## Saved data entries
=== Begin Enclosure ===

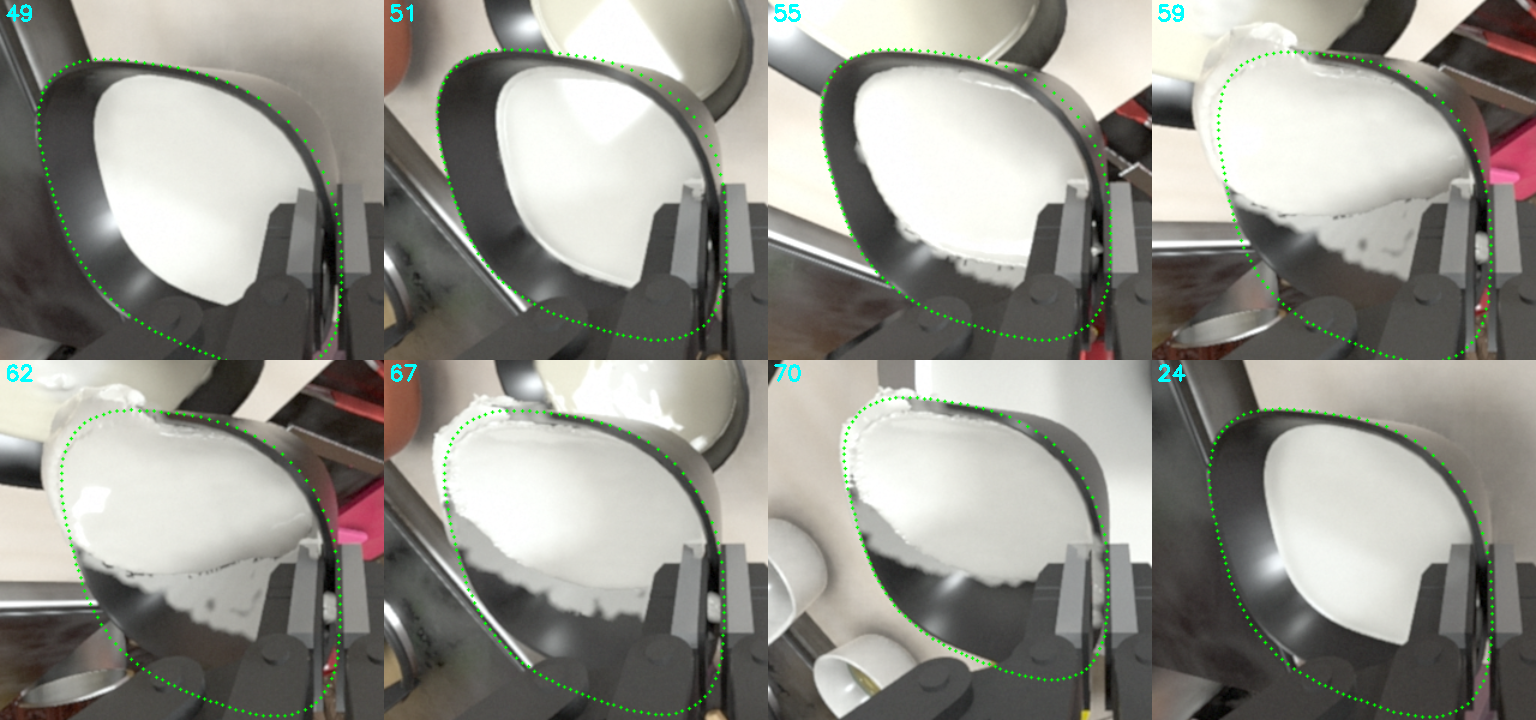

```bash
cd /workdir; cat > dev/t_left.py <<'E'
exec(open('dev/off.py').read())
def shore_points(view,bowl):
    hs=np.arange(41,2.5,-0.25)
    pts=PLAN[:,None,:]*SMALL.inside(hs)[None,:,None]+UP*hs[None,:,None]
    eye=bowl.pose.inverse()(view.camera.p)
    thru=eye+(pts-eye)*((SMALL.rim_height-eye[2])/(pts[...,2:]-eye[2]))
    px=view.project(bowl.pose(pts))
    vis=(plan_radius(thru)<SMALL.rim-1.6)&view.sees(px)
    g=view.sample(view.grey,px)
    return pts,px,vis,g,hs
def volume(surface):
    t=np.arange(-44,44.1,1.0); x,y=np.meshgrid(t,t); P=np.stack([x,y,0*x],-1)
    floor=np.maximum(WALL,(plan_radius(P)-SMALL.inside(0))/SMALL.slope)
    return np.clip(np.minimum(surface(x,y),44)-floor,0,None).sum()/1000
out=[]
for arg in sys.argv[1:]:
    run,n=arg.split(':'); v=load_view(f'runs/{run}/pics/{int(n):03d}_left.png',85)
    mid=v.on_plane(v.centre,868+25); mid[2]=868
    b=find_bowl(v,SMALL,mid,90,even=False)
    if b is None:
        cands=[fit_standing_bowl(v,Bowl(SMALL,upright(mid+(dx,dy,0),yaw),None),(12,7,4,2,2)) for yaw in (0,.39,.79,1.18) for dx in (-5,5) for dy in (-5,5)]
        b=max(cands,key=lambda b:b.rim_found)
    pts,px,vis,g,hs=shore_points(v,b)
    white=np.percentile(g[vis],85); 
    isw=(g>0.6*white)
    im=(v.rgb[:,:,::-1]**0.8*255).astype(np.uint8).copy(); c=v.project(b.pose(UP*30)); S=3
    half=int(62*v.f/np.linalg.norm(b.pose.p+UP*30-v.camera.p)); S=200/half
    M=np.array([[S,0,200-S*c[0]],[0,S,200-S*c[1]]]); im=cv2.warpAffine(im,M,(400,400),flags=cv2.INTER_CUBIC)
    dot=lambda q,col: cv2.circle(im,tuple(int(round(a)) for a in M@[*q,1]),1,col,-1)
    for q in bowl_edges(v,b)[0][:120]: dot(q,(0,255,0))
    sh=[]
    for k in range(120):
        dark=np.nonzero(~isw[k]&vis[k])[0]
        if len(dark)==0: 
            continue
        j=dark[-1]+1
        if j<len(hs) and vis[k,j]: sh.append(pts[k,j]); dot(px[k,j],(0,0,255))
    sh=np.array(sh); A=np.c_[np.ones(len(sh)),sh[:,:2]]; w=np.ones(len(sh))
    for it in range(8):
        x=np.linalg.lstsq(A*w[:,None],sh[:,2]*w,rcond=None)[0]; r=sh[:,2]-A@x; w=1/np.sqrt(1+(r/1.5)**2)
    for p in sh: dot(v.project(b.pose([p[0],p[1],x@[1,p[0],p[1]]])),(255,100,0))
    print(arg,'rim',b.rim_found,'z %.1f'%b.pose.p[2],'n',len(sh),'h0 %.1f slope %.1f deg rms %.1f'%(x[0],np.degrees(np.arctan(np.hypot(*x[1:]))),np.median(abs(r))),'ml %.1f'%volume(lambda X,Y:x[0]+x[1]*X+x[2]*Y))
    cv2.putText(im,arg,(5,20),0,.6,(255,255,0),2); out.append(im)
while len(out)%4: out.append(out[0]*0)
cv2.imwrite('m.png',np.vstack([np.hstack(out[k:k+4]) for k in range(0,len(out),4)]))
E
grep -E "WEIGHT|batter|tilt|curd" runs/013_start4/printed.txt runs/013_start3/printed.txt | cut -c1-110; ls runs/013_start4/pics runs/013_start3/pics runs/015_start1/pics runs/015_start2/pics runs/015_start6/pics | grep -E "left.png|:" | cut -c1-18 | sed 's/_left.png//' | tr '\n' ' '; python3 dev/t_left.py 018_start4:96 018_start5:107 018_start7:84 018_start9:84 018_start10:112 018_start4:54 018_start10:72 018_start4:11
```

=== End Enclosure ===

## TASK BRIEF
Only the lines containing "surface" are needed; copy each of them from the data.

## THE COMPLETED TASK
def volume(surface):
    return np.clip(np.minimum(surface(x,y),44)-floor,0,None).sum()/1000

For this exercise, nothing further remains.